Rocketing steel prices sting packagers

Related tags Cost Iron

The European steel market seems to have gone crazy, according to
MEPS, a UK supplier of steel market information. The company says
that in 25 years of analysing steel prices, it has not seen
anything like the present mania.

"It is not just a bull market, it's a rampant, raging bull market,"​ says the company in a report published in February's European Steel Review. "Record levels of global steel production have drained all the available supplies of ferrous raw materials. Panic reigns, as the shortages and other cost increases are pushing steel prices up dramatically for hot rolled coil.

MEPS says that values in March are expected to be at an 8 and a half year high, and that there are rumours of suppliers cancelling orders in the sure and certain knowledge that they will be able to charge another €10 per tonne in a fortnight's time.

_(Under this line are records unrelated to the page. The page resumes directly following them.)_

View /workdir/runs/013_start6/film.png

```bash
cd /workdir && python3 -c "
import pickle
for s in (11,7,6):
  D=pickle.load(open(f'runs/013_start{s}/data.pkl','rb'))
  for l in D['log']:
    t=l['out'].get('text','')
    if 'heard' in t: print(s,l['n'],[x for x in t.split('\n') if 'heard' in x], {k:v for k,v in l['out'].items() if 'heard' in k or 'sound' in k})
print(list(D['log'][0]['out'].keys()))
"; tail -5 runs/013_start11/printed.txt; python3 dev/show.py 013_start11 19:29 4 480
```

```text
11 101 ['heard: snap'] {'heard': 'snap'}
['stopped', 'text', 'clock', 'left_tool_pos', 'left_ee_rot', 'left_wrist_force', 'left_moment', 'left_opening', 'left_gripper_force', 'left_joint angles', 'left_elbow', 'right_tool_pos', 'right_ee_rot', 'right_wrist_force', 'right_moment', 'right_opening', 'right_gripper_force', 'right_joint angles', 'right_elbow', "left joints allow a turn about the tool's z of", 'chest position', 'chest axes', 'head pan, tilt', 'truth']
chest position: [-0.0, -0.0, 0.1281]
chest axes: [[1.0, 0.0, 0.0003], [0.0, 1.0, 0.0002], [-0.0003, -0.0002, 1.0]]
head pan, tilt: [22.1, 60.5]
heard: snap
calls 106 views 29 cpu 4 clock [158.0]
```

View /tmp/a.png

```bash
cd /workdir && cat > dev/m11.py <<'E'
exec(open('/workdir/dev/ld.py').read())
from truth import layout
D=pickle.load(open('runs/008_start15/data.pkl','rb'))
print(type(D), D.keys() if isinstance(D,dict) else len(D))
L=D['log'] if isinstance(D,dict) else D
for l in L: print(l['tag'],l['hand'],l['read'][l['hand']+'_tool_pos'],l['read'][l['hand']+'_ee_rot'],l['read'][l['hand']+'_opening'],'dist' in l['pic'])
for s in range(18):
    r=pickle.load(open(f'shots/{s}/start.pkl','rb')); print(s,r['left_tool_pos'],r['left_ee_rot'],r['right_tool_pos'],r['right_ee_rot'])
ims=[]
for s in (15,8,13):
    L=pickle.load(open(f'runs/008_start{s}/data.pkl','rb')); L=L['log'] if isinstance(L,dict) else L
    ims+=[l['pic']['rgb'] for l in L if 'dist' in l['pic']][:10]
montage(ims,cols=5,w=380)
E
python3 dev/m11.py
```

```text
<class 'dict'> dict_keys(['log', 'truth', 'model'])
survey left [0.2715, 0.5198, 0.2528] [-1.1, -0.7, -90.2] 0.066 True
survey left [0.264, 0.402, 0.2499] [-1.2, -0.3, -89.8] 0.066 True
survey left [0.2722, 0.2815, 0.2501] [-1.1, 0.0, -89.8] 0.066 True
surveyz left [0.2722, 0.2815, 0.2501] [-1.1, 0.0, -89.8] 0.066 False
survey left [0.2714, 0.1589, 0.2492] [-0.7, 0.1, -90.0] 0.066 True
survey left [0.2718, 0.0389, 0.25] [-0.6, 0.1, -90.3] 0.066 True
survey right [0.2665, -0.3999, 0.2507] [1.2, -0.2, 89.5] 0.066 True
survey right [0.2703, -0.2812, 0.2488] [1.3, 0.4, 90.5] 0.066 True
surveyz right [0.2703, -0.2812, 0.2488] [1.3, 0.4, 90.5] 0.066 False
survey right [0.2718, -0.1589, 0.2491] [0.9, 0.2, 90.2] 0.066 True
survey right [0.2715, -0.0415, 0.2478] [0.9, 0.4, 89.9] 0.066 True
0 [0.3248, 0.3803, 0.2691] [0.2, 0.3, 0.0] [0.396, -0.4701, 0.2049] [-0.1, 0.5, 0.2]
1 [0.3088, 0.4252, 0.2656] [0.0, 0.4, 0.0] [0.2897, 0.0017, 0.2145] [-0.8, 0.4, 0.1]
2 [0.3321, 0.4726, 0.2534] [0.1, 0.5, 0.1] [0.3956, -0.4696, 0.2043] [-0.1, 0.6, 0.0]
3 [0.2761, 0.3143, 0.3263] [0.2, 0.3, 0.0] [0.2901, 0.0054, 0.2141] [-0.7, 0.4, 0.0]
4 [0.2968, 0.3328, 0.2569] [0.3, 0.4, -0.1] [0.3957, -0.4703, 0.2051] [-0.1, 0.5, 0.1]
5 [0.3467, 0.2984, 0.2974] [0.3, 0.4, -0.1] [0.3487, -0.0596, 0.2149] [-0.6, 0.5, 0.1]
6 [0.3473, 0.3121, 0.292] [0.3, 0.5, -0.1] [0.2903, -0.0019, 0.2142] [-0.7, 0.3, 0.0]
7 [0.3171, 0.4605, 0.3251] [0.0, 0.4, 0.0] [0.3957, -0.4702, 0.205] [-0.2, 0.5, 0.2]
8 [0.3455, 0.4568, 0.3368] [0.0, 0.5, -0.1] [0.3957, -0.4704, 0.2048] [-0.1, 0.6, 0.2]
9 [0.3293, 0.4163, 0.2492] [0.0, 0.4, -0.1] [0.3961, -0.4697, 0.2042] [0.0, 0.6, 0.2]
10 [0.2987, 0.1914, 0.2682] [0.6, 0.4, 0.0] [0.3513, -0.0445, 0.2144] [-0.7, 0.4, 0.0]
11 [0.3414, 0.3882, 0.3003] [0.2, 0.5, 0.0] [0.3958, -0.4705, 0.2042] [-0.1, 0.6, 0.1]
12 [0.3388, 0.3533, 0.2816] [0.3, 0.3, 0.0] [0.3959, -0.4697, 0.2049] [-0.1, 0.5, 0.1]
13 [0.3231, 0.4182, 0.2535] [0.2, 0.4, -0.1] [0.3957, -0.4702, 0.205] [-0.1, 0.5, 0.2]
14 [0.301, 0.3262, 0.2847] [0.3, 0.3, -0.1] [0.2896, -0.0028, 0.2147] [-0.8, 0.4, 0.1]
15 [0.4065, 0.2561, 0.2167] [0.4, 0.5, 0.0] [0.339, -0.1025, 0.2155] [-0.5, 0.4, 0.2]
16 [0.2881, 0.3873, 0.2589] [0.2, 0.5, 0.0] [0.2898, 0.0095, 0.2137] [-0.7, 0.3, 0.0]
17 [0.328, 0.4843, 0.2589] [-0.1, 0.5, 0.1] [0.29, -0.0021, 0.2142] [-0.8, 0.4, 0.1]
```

The cost of raw materials for making strip products has gone up substantially - 18 to 20 per cent for iron ore and more than this for coking coal. Prices of finished steel products are going up even faster. For most strip products these have shown rises of around €50 per tonne since December.

MEPS also reports that EU strip mills want to raise basis prices by a minimum of 8 per cent, or about €40 per tonne, from 1 April 2004. Researchers say that buyers may have little choice other than to agree, and try to pass the hike on to their customers.

There is certainly some speculative purchasing taking place. Stockists and end-users are ordering more than they need for their immediate requirements, as they know it will be more expensive later on. There may also be some double-booking taking place, which will add to the strain on the mills.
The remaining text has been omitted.